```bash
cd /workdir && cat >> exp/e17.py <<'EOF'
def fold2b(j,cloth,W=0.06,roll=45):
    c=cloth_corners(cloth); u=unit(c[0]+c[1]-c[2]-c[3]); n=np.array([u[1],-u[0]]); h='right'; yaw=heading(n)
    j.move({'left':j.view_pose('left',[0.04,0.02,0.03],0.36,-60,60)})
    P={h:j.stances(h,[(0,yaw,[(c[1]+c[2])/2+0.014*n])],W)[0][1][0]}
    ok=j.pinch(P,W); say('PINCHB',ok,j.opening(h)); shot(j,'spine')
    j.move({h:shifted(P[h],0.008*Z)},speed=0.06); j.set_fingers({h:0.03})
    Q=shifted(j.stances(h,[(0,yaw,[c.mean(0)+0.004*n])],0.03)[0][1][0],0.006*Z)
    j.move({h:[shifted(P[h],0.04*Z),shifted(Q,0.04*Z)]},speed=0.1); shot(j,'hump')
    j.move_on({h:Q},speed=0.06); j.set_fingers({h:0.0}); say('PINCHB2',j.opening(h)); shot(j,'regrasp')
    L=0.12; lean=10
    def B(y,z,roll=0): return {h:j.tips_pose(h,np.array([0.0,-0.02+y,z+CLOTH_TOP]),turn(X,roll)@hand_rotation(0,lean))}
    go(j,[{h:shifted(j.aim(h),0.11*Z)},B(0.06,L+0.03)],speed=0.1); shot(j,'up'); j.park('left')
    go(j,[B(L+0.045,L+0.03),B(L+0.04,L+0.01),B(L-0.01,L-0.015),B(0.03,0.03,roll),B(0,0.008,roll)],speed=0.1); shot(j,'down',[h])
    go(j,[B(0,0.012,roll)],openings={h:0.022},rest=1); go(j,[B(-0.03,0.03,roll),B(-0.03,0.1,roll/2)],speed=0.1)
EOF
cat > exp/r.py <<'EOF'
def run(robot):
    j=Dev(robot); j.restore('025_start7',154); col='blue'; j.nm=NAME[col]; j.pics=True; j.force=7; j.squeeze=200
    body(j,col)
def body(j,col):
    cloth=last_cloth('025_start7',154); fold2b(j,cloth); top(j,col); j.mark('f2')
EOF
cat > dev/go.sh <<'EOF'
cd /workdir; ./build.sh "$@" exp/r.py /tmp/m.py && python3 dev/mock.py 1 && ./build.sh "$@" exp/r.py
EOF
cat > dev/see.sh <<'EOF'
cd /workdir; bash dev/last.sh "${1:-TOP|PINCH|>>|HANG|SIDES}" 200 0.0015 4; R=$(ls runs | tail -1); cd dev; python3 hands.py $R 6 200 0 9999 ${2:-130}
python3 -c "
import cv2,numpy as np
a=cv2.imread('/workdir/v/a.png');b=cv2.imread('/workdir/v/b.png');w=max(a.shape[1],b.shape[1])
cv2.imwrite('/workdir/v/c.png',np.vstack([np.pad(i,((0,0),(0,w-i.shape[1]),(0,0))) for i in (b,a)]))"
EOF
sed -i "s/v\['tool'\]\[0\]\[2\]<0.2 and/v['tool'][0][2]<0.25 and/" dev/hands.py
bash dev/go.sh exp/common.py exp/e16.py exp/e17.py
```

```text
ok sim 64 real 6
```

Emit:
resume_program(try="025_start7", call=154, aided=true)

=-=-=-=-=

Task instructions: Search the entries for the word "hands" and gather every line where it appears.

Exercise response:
cd /workdir; bash dev/last.sh "${1:-TOP|PINCH|>>|HANG|SIDES}" 200 0.0015 4; R=$(ls runs | tail -1); cd dev; python3 hands.py $R 6 200 0 9999 ${2:-130}
sed -i "s/v\['tool'\]\[0\]\[2\]<0.2 and/v['tool'][0][2]<0.25 and/" dev/hands.py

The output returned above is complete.